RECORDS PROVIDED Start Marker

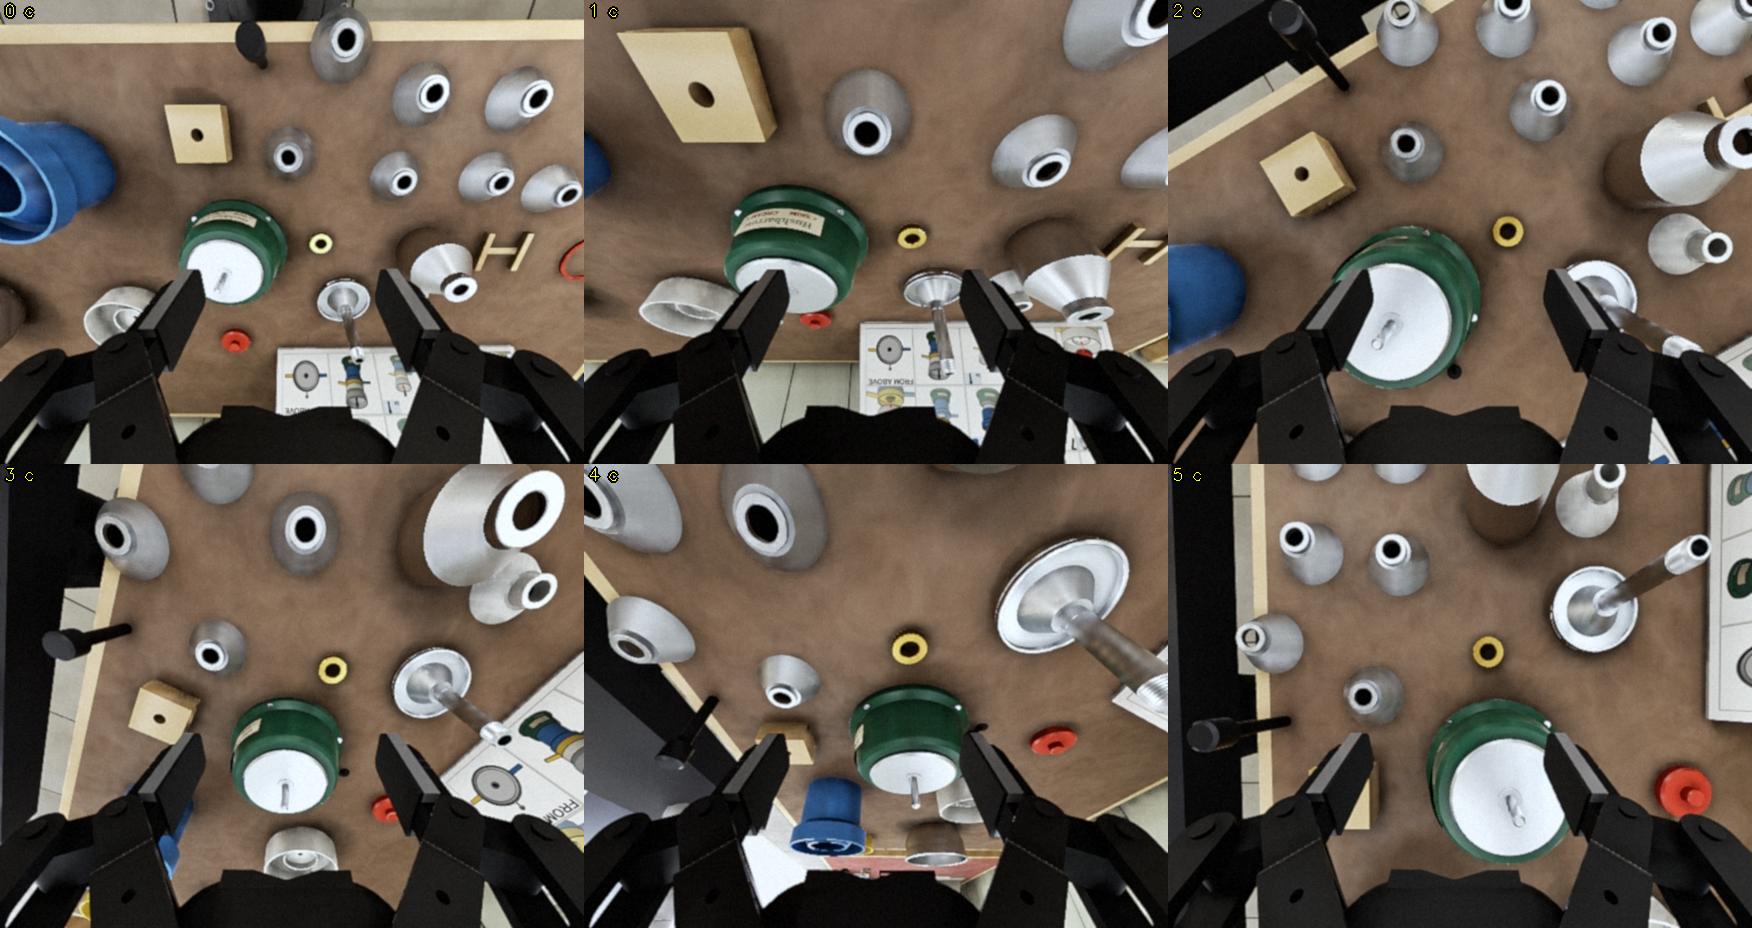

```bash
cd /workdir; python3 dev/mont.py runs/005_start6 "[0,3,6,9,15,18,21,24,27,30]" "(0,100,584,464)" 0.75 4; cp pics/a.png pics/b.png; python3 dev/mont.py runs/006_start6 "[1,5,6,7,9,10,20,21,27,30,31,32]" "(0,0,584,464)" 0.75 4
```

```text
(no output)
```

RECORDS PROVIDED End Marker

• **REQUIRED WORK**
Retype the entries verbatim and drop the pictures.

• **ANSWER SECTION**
```bash
cd /workdir; python3 dev/mont.py runs/005_start6 "[0,3,6,9,15,18,21,24,27,30]" "(0,100,584,464)" 0.75 4; cp pics/a.png pics/b.png; python3 dev/mont.py runs/006_start6 "[1,5,6,7,9,10,20,21,27,30,31,32]" "(0,0,584,464)" 0.75 4
```

```text
(no output)
```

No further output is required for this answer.